Can we conclude the equality of average from Lebesgue point?

Question

Assume $x$ is a Lebesgue point of function $f$. Obviously, we have the following, $$\lim_{r\to 0}\frac{1}{m(B(x,r))}\int_{B(x,r)}|f(y)-f(x)|dy=0.$$ Based on this, can we conclude the following equality? $$|f(x)| = \lim_{r\to 0}\frac{1}{m(B(x,r))}\int_{B(x,r)}|f(y)|dy.$$ I guess we may need the triangle inequality to prove this.

Answer 1

Note that $|f(y) - f(x)| \geq \big||f(y)| - |f(x)|\big|$. So we have by linearity, monotonicity and absolute value relations: $$ \left[\frac 1{m(B(x,r))} \int_{B(x,r)} |f(y) - f(x)|dy\right] \\\geq \left[\frac 1{m(B(x,r))} \int_{B(x,r)} \big||f(y) - f(x)|\big|dy\right] \\\geq \left[\frac 1{m(B(x,r))} \left|\int_{B(x,r)} |f(y)| - |f(x)|dy\right|\right] \\\geq \left|\frac 1{m(B(x,r))} \int_{B(x,r)} |f(y)| dy - \frac 1{m(B(x,r))} \int_{B(x,r)} |f(x)| dy \right| \\\geq \left|\frac 1{m(B(x,r))} \int_{B(x,r)} |f(y)| dy - |f(x)|\right| $$

First expression goes to zero, then last expression goes to zero. Note that the converse is not true.

Answer 2

Yes.
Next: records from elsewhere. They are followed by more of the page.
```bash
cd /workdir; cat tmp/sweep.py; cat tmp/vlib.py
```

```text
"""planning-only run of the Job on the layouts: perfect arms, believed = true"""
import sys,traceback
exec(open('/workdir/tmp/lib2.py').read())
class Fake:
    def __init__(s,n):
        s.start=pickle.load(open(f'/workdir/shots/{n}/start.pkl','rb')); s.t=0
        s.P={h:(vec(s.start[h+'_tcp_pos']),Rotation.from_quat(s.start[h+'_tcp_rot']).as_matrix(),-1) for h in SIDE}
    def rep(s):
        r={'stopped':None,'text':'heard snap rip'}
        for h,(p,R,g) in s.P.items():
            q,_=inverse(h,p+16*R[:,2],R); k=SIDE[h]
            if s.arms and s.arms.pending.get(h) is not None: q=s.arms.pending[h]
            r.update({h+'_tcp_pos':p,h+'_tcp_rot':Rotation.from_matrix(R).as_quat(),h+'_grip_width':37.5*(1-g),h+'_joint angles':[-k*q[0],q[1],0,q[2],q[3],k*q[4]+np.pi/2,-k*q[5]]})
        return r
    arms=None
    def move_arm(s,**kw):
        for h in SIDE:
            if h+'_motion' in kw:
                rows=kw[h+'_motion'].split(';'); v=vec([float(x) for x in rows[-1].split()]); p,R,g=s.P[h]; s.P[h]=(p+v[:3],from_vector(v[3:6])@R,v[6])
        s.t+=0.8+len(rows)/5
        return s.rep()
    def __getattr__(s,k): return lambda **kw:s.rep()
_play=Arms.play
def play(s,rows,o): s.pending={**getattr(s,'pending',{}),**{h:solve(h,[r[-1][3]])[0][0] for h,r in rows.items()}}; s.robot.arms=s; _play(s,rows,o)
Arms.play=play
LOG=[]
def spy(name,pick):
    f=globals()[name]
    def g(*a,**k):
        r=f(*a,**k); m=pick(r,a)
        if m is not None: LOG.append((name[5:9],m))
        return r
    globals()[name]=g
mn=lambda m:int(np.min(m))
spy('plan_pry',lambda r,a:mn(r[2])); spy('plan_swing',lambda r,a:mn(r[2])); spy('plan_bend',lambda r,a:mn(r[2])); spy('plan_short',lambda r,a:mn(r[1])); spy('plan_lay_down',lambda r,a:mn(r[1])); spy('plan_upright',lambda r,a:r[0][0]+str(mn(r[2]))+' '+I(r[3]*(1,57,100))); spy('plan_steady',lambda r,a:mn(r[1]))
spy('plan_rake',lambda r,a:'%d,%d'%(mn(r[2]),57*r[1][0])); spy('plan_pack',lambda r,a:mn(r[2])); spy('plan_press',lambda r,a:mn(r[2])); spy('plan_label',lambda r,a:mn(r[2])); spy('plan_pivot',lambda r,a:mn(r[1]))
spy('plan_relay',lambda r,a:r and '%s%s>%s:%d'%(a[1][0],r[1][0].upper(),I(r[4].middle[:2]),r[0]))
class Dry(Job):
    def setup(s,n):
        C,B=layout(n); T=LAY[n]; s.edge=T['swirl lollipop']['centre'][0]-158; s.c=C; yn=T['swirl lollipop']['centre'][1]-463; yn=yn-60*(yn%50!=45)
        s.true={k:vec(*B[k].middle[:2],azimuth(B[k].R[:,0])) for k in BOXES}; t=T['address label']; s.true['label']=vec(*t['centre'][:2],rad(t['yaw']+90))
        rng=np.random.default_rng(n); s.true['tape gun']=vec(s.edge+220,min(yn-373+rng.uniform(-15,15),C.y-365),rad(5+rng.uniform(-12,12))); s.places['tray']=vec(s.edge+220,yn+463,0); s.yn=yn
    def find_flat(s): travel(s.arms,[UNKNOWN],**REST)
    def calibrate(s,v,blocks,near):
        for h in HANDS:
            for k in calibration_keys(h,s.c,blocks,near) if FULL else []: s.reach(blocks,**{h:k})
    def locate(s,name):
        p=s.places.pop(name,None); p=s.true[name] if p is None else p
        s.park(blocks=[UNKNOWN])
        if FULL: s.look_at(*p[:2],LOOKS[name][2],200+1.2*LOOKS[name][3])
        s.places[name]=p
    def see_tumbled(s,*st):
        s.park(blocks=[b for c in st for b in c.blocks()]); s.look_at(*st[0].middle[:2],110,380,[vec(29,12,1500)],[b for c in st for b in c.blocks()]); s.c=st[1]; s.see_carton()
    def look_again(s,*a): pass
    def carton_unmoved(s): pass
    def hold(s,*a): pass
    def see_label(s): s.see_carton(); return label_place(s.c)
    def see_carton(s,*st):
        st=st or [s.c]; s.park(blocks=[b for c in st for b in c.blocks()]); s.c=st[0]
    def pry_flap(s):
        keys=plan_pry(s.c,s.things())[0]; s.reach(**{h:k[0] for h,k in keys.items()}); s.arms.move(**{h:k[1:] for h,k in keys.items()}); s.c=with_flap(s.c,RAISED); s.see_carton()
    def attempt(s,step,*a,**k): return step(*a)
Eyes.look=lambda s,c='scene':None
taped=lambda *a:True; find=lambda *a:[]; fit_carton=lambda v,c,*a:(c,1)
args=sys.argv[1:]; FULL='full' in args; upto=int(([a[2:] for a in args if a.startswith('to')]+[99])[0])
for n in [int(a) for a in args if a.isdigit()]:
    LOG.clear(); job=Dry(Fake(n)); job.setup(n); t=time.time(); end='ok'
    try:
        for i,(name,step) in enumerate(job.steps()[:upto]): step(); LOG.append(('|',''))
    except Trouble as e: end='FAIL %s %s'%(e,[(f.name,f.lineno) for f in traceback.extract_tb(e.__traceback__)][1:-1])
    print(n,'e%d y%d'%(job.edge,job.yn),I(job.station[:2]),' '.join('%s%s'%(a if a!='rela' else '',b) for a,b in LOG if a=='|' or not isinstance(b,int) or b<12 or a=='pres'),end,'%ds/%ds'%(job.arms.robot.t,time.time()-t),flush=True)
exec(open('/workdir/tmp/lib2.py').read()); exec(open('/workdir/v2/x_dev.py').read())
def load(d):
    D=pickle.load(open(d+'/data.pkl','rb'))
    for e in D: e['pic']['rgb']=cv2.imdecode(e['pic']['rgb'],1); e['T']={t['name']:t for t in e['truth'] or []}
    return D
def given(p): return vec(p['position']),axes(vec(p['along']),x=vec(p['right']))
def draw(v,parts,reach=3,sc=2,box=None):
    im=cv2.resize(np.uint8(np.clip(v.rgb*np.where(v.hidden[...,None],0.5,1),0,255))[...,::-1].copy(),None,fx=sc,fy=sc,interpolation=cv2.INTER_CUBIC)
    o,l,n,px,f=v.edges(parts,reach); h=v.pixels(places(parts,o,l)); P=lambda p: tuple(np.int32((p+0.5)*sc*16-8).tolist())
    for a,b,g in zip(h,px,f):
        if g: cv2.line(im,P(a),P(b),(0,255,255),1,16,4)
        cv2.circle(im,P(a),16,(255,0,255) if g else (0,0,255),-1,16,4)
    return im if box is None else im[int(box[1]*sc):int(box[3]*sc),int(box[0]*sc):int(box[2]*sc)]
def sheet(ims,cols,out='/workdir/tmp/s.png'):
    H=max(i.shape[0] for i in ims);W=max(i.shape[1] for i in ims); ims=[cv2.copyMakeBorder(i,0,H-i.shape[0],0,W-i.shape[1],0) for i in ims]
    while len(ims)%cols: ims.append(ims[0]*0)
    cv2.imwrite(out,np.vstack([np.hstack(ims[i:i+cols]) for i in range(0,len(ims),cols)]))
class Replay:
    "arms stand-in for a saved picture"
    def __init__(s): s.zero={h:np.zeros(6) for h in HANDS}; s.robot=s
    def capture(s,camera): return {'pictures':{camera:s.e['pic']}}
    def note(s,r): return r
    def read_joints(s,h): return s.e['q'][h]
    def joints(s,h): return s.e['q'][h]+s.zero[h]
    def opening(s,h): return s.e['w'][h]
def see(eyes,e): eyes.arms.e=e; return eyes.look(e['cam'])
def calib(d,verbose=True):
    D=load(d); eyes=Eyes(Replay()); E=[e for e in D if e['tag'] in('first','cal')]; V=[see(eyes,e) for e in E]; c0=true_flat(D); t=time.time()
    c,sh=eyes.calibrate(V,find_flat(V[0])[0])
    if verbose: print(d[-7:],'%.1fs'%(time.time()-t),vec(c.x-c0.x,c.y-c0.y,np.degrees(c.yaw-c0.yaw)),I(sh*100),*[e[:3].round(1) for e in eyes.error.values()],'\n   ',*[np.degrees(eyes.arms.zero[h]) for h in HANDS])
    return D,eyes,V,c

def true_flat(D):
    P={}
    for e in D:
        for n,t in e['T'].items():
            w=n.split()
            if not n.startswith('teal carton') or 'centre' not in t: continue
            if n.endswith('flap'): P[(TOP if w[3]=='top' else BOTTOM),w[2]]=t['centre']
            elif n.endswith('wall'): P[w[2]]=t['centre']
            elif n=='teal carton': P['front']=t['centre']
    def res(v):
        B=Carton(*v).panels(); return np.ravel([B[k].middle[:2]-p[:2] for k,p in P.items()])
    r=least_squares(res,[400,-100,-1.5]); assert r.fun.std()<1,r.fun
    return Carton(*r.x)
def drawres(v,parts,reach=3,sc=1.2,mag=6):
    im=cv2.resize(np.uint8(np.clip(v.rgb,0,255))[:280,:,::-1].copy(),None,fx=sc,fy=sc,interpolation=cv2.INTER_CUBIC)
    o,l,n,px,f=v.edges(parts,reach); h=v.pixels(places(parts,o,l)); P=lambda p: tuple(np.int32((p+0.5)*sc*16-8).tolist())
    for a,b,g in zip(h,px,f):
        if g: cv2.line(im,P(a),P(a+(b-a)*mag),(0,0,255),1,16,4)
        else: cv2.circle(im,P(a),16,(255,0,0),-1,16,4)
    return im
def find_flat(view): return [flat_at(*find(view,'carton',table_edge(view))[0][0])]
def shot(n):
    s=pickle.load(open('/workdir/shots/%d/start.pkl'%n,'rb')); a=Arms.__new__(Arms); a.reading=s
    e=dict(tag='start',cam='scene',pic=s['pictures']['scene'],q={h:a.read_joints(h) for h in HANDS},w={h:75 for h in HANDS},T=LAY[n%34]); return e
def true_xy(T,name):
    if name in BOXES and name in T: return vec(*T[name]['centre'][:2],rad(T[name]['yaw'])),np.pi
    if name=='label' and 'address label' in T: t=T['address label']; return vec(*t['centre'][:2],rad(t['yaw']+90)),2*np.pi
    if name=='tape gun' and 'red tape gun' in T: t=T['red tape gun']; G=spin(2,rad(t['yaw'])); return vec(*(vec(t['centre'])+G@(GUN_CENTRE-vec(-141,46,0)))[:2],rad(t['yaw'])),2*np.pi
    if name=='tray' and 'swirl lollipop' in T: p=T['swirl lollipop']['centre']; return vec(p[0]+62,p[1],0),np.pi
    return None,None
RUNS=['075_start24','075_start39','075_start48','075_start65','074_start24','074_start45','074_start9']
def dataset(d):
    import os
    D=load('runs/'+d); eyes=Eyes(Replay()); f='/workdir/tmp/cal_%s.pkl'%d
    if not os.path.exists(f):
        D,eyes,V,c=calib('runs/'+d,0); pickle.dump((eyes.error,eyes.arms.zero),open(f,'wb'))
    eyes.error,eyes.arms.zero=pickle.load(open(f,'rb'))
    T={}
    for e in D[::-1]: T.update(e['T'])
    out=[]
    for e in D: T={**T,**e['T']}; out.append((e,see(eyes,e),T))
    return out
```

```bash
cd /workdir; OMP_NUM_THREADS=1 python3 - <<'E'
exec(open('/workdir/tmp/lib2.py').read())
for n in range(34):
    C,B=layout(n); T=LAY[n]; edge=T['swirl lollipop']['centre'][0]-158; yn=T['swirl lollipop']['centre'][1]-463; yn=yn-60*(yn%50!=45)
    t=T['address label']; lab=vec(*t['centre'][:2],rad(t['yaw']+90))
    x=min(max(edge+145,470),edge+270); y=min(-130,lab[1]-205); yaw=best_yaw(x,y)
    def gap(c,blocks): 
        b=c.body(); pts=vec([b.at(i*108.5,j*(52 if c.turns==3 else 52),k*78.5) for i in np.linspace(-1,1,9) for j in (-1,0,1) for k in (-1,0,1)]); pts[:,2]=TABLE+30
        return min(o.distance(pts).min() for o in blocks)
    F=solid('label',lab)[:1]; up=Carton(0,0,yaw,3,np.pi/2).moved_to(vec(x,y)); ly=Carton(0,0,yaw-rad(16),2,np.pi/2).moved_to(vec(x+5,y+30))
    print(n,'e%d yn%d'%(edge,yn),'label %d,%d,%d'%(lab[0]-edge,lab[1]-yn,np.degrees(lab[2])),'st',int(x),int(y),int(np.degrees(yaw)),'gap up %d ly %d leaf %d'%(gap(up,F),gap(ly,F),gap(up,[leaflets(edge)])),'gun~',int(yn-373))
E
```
You want to show that $\frac 1 {m(B(x,r)}\int_{B(x,r)} [|f(y)|-|f(x)|]dy \to 0$ and this follows from theinequality $||f(y)|-|f(x)|| \leq |f(y)-f(x)|$.

[I have used the fact that $\frac 1 {m(B(x,r)}\int_{B(x,r)} |f(x)|dy =|f(x)|$].